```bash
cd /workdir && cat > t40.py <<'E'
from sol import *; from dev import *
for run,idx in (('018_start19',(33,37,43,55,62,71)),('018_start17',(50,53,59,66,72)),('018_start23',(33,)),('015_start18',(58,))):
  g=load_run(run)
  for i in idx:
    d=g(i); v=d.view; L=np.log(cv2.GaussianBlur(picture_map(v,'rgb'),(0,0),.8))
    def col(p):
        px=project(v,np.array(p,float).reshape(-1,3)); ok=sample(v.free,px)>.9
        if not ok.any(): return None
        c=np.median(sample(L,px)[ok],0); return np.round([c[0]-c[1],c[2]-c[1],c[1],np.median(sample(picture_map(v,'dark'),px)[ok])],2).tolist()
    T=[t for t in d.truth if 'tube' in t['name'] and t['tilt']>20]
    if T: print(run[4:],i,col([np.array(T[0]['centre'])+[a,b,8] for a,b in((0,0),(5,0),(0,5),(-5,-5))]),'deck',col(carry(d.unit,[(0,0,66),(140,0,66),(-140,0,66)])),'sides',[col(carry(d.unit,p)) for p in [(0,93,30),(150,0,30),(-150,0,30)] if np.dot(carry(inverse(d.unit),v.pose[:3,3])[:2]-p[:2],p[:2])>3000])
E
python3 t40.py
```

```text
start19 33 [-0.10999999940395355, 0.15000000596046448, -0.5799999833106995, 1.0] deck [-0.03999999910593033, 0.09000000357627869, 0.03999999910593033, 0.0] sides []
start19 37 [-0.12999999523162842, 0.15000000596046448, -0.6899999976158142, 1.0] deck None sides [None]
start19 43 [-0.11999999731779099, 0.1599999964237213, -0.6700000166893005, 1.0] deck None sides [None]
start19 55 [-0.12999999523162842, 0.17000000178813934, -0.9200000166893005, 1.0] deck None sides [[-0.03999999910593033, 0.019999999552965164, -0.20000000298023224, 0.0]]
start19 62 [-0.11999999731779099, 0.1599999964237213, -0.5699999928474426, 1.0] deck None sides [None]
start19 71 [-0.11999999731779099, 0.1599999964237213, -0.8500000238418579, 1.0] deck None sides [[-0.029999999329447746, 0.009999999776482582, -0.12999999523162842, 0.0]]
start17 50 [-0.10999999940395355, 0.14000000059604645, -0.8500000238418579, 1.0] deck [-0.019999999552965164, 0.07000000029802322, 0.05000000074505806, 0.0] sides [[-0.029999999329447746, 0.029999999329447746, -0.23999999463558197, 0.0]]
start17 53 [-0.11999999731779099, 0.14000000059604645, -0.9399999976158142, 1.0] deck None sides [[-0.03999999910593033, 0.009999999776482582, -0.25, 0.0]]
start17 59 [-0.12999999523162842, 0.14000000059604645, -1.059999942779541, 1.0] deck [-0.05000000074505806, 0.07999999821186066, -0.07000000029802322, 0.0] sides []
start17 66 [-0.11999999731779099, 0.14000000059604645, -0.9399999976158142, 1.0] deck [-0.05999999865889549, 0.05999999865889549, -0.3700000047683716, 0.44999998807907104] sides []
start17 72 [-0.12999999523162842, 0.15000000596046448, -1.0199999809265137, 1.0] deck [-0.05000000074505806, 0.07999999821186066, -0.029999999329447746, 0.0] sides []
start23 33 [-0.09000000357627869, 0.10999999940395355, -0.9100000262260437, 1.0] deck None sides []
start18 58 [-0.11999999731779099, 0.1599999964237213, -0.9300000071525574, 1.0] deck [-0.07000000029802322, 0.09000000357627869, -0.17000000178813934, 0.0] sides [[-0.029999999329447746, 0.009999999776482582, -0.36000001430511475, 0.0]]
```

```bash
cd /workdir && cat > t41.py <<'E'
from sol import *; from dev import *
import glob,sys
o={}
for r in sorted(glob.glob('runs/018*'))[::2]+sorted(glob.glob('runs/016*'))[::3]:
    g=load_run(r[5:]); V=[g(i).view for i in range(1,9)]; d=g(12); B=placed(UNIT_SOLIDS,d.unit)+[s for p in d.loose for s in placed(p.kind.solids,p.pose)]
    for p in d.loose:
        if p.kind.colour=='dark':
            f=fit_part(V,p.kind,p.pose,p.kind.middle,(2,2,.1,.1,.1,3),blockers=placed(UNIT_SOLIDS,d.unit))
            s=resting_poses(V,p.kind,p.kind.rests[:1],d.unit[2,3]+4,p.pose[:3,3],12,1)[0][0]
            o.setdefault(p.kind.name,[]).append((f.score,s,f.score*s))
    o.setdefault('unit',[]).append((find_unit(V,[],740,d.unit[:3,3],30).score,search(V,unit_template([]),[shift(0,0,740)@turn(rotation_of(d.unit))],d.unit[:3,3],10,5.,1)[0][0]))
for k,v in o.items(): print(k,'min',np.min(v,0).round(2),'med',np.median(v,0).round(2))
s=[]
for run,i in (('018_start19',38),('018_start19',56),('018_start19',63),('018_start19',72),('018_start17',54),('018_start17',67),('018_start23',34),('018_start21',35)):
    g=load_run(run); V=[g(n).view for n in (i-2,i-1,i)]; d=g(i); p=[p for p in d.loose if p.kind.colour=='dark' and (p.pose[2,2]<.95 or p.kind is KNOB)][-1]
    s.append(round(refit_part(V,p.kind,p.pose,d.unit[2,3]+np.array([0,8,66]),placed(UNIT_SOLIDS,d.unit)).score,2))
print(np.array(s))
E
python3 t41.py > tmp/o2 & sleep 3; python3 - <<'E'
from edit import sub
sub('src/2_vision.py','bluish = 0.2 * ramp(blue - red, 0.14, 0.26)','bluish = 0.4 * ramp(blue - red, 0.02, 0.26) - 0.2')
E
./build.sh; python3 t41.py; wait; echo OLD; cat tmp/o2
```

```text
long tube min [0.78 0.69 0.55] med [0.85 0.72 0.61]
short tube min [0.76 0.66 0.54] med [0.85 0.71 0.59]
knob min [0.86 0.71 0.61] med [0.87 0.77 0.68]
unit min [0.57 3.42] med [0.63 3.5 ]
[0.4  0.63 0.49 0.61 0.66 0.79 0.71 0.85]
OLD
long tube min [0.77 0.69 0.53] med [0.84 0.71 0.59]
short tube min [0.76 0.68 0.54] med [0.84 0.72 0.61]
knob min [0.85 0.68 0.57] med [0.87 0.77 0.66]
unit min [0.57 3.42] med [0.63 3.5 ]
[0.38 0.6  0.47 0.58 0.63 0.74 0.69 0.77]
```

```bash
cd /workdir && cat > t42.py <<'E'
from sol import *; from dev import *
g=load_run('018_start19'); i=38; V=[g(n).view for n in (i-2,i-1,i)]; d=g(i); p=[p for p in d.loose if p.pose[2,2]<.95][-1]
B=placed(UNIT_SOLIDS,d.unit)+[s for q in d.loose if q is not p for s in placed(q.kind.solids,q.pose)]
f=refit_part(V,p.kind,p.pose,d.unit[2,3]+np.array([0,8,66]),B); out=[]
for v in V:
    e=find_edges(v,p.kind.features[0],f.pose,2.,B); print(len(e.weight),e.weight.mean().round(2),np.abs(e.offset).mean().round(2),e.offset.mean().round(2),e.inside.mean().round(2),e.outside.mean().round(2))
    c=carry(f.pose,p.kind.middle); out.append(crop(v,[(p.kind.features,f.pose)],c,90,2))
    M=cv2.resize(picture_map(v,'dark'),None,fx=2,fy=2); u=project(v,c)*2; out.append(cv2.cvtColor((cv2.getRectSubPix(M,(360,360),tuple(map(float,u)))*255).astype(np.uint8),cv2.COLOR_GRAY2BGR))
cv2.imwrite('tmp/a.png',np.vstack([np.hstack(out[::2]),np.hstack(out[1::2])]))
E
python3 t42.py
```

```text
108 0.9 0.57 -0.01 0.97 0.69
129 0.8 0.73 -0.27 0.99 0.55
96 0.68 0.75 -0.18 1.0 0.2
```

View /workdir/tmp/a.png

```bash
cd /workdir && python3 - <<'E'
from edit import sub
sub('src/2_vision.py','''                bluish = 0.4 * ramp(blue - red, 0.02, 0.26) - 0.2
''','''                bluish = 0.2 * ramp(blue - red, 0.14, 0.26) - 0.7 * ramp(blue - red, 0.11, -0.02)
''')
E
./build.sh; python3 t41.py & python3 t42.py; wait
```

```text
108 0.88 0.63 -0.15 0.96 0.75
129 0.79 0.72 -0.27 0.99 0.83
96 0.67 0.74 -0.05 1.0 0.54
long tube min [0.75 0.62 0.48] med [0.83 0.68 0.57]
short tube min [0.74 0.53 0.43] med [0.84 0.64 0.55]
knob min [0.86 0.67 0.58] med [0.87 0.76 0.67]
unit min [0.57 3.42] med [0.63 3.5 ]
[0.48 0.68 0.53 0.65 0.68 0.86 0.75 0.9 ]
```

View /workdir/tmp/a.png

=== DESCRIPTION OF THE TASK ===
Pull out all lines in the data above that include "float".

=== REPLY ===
        px=project(v,np.array(p,float).reshape(-1,3)); ok=sample(v.free,px)>.9
    M=cv2.resize(picture_map(v,'dark'),None,fx=2,fy=2); u=project(v,c)*2; out.append(cv2.cvtColor((cv2.getRectSubPix(M,(360,360),tuple(map(float,u)))*255).astype(np.uint8),cv2.COLOR_GRAY2BGR))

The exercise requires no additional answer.